Никакого нет сомнения, что Киселев знал о существовании Тайного Общества и смотрел на это сквозь пальцы. Впоследствии, когда попал под суд капитан Раевский, заведывавший школою взаимного обучения в дивизии Михайлы Орлова, и генерал Сабанеев отправил, при донесении, найденный у Раевского список всем тульчинским членам, они ожидали очень дурных для себя последствий по этому делу. Киселев призвал к себе Бурцева, который был у него старшим адъютантом, подал ему бумагу и приказал тотчас же по ней исполнить. Пришедши домой, Бурцев очень был удивлен, нашедши между листами данной ему бумаги список тульчинских членов, писанный Раевским и присланный Сабанеевым отдельно; Бурцев сжег список, и тем кончилось дело.
В это время Пестель замышлял республику в России, писал свою Русскую Правду. Он мне читал из нее отрывок и, сколько помнится, об устройстве волостей и селений. Он был слишком умен, чтобы видеть в Русской Правде будущую конституцию России. Своим сочинением он только приготовлялся, как он сам говорил, правильно действовать в Земской Думе и знать, когда придется, что о чем говорить. Некоторые отрывки из Русской Правды он читал Киселеву, который ему однажды заметил, что царю своему он предоставляет уже слишком много власти. Под словом царя Пестель разумел исполнительную власть.

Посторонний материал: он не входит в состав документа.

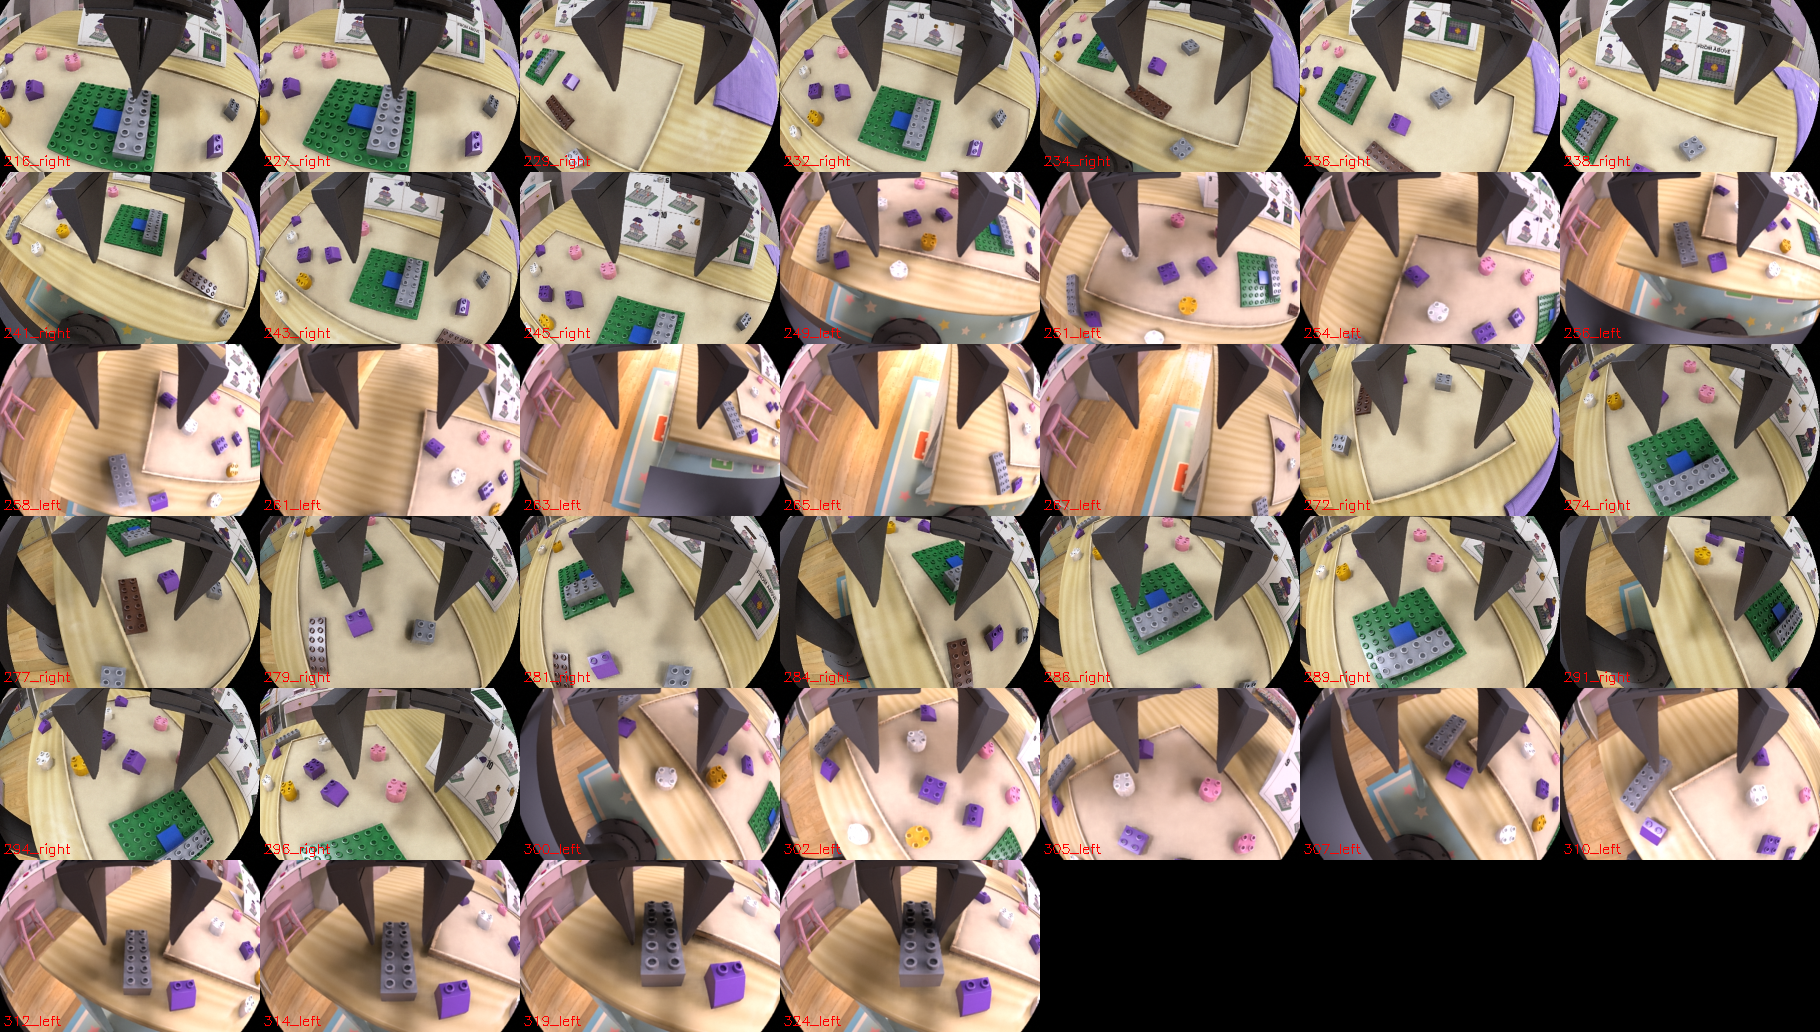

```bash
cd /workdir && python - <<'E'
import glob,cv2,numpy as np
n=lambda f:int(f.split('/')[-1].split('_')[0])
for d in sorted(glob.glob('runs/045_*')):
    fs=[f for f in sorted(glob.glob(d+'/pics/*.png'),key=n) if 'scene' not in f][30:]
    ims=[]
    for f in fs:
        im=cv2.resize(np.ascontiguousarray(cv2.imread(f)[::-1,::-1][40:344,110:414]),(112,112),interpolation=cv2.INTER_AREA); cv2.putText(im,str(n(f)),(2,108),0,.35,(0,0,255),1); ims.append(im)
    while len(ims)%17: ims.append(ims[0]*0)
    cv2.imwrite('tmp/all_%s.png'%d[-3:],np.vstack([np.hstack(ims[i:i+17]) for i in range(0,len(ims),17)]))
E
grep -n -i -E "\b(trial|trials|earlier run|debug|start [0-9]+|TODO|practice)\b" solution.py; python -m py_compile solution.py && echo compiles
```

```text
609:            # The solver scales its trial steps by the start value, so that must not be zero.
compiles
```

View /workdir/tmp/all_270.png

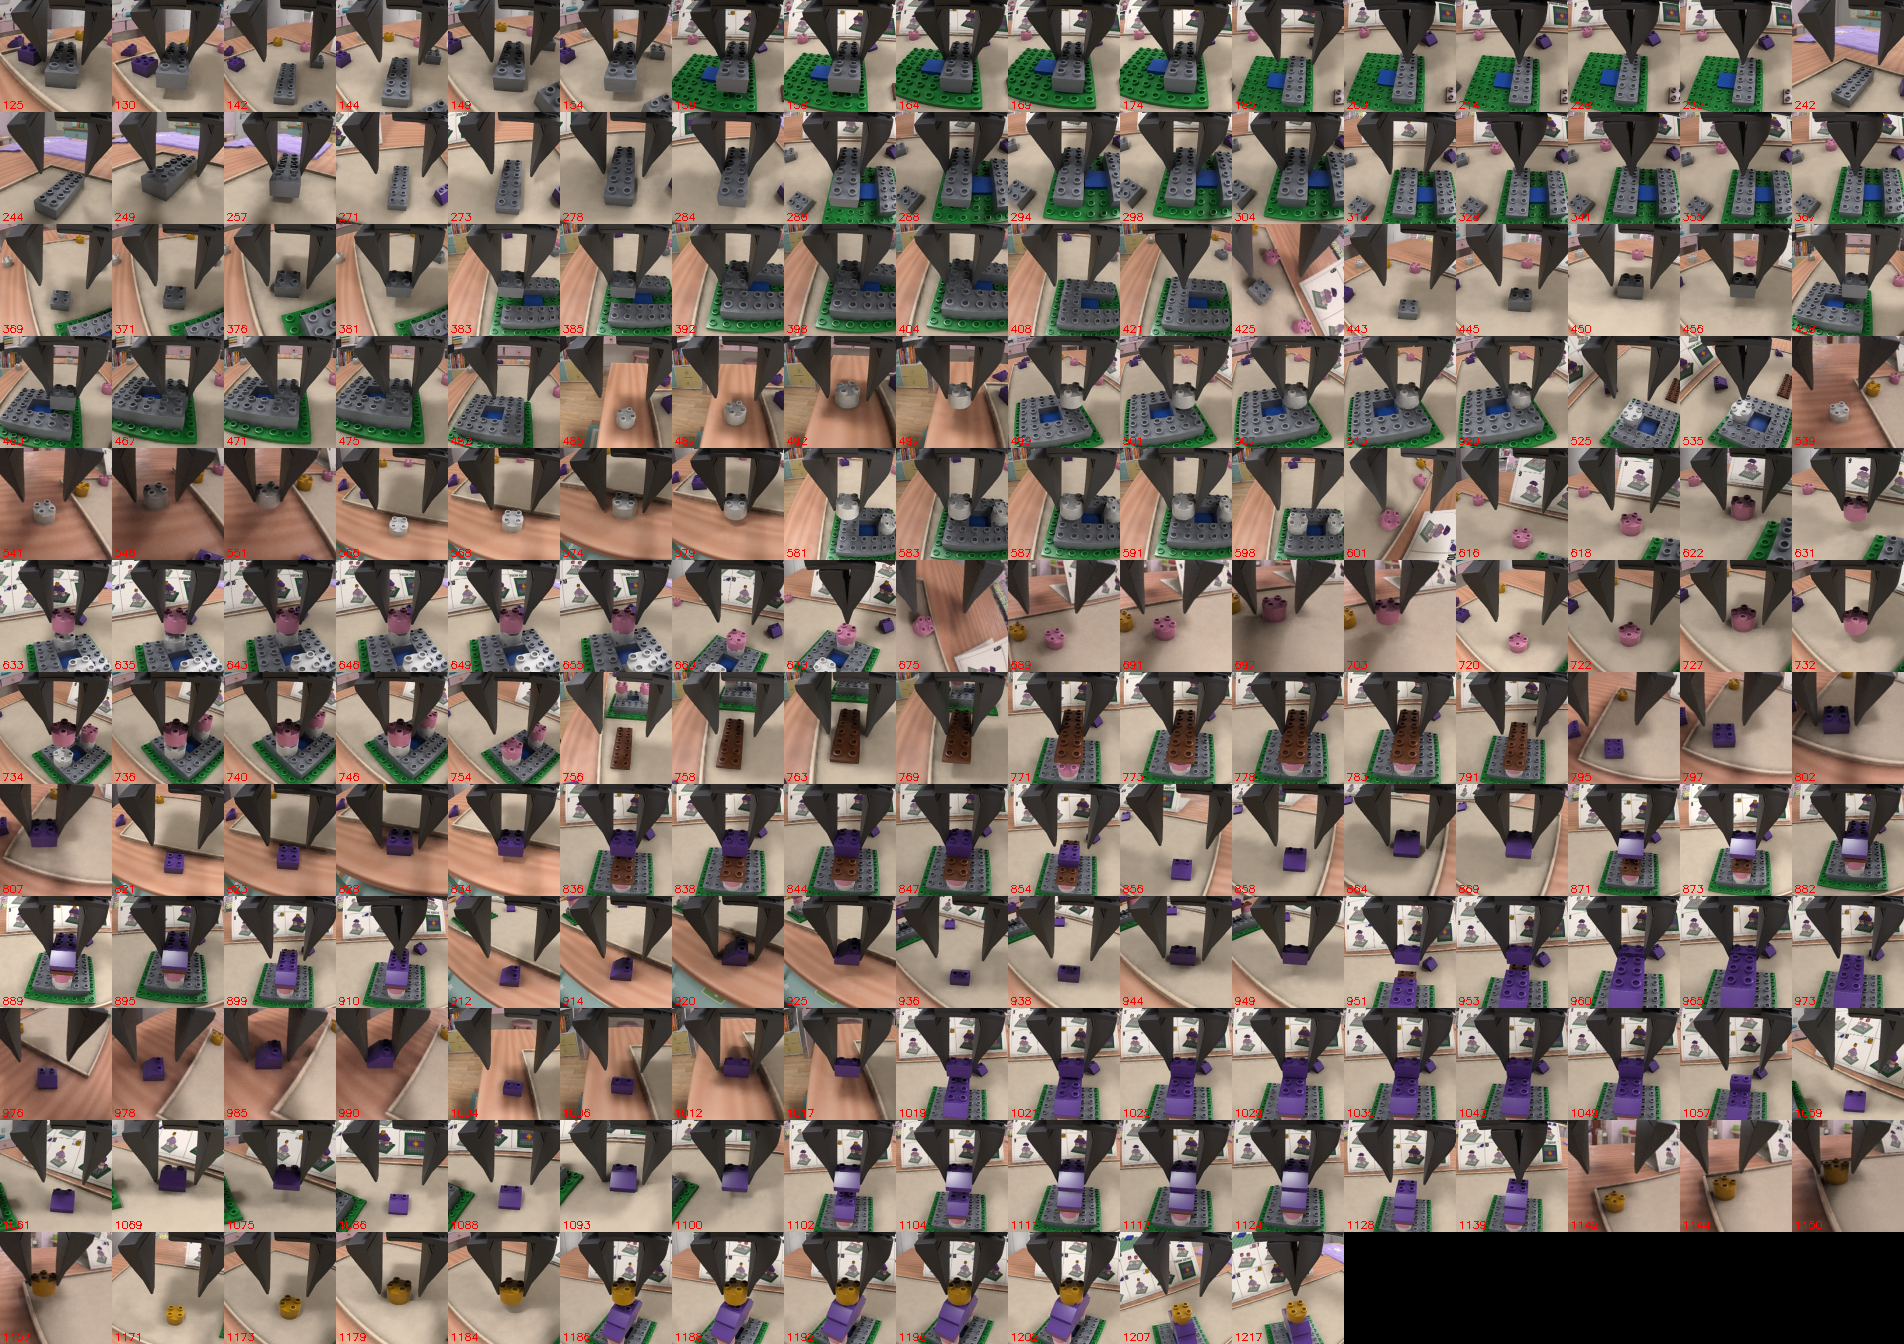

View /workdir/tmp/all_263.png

Наконец было назначено совещание у Пестеля, на котором я должен был объявить всем присутствующим о причине моего прибытия в Тульчин. Бурцев уверял меня, что если Пестель поедет в Москву, то он своими резкими мнениями и своим упорством испортит там все дело, и просил меня никак не приглашать Пестеля в Москву. На совещании я предложил тульчинским членам послать от себя доверенных в Москву, которые там занялись бы вместе с другими определением всех нужных изменений в уставе Союза Благоденствия, а может быть и в устройстве самого Общества. Бурцев и Комаров просились в отпуск и по собственным делам своим должны были пробыть некоторое время в Москве. Пестелю очень хотелось приехать на съезд в Москву, но многие уверяли его, что так как два депутата их уже будут на этом съезде, то его присутствие там не необходимо, и что просившись в отпуск в Москву, где — все знают, что у него нет ни родных и никакого особенного дела, он может навлечь подозрение тульчинского начальства, а может быть и подозрение московской полиции. Пестель согласился не ехать в Москву.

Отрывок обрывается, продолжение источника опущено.